The desired state may be rewritten$$^1$$ as $$|\psi\rangle=|0\rangle\otimes|\overline{W}\rangle+|1\rangle\otimes|W\rangle$$ where $$|W\rangle=|001\rangle+|010\rangle+|100\rangle$$ and $$|\overline{W}\rangle=|110\rangle+|101\rangle+|011\rangle=XXX|W\rangle$$.

Thus, we can obtain $$|\psi\rangle$$ in three steps. First, initialize four qubits $$1$$,$$2$$,$$3$$ and $$4$$ to $$|0000\rangle$$. Next, apply Hadamard to qubit $$1$$ and a circuit$$^2$$ that creates the W state to qubits $$2$$, $$3$$ and $$4$$. Then, apply $$X$$ to qubits $$2$$, $$3$$ and $$4$$. Finally, execute three controlled-NOT gates, each controlled by qubit $$1$$ and having qubits $$2$$, $$3$$ and $$4$$ as the target, respectively.

$$^1$$ As in the question, we ignore normalization.

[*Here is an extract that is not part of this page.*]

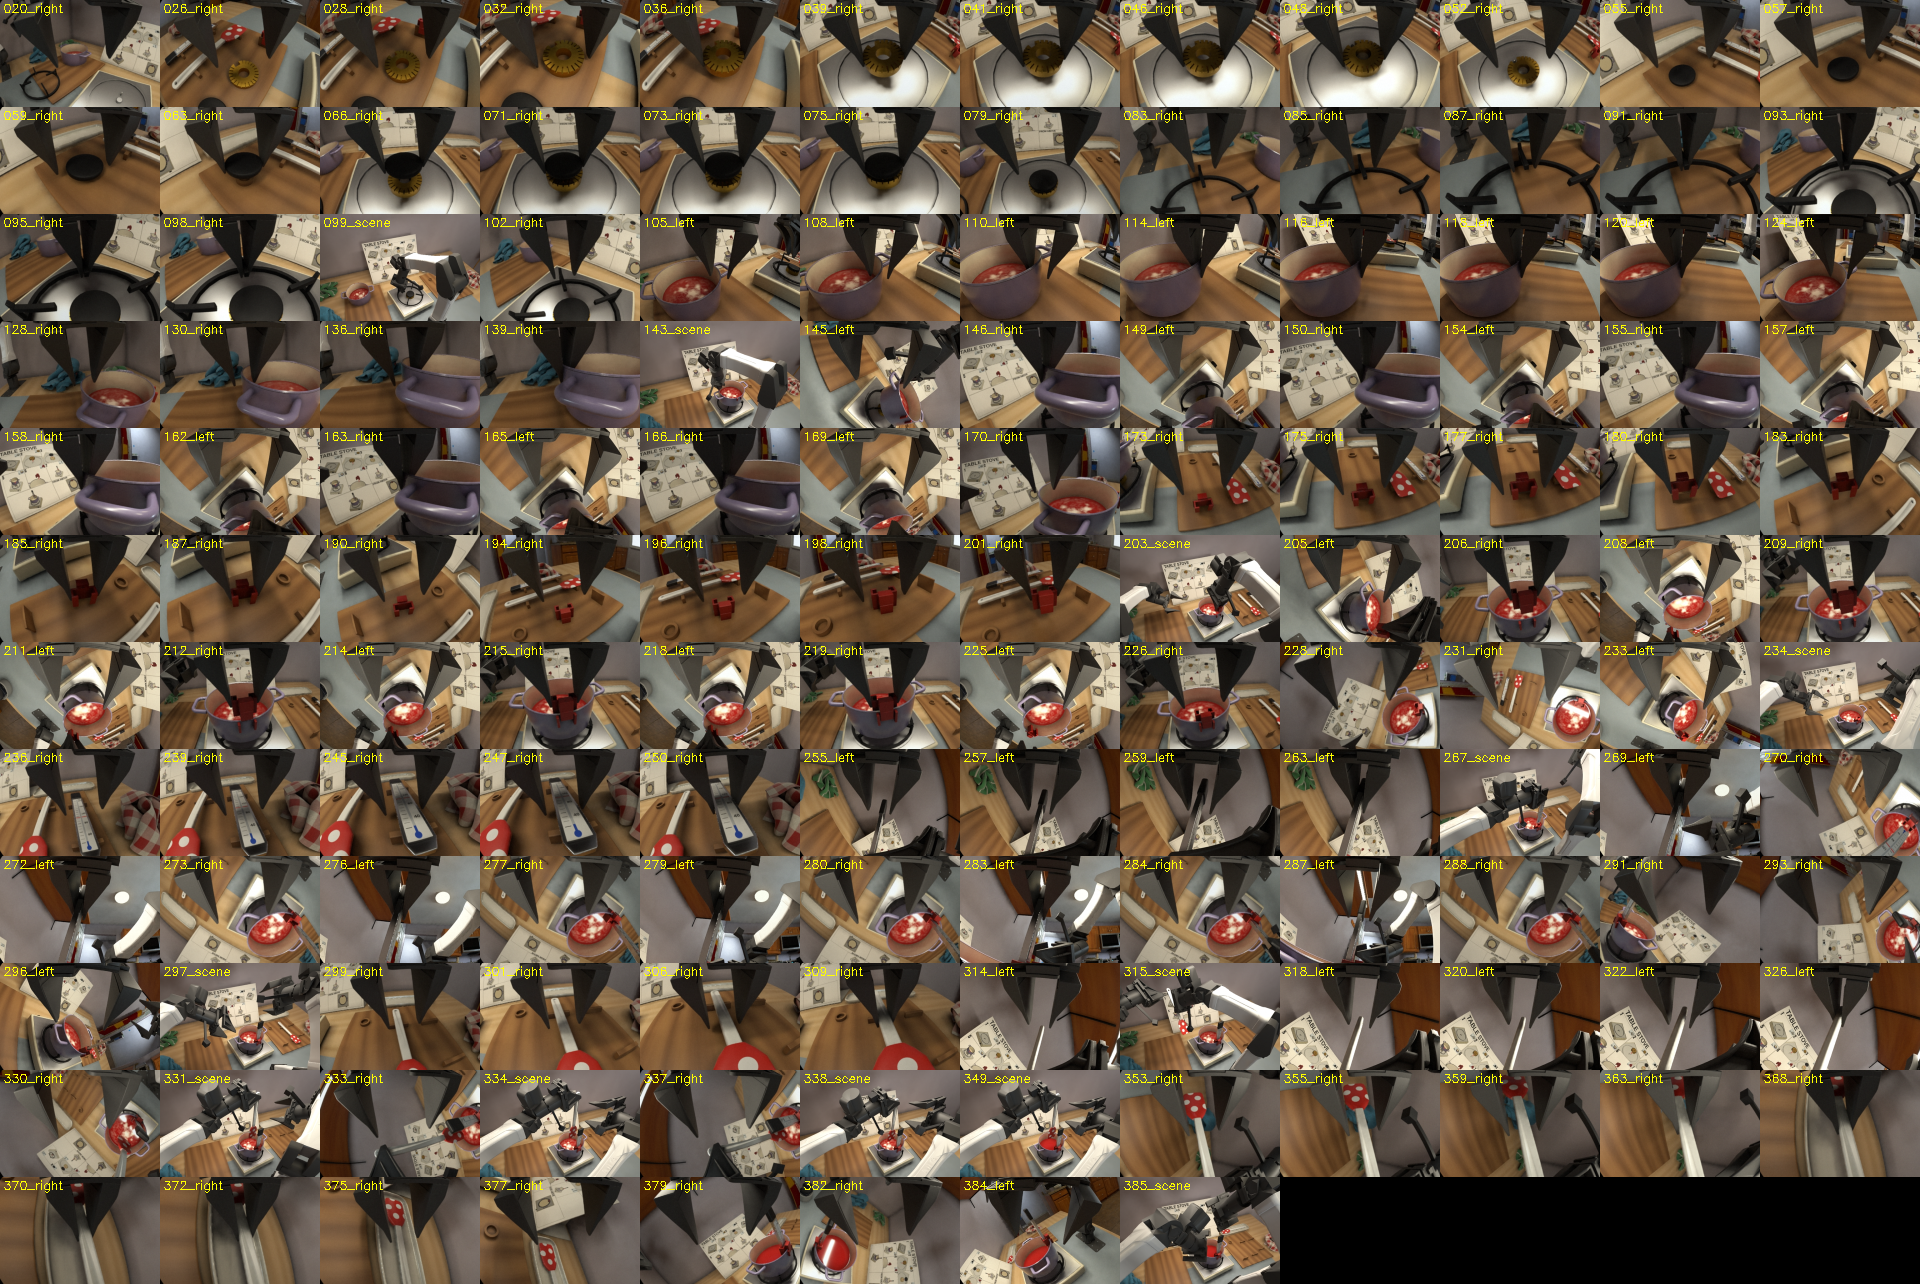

$$^2$$ See here for an example of such a circuit.

• And the magic angle in the circuit of Footnote 2 is $cos^{-1}(-1/3)$ Commented Nov 8, 2022 at 2:32

While @Adam-Zalman's answer above is probably optimal, you can use Qiskit to get an answer to any state vector initialization problem.

from qiskit import QuantumCircuit
import numpy as np

qc = QuantumCircuit(4)
# Create the desired state vector
vector = np.array([0, 0, 0, 1, 0, 1, 1, 0, 0, 1, 1, 0, 1, 0, 0, 0]) / np.sqrt(6)
qc.prepare_state(vector)
# So we can see what the final circuit really looks like:
qc = qc.decompose(reps=10)
qc.draw(fold=-1)


If you need to just quickly get the qubits into a particular state so that you can work on doing something else, this is the right solution. If the goal is to reach a particular solution optimally and understand how you got there, the other answer is best.

[Note: prepare_state() is the same as initialize(), except it doesn't zero the wires at the start. The result is a unitary gate.]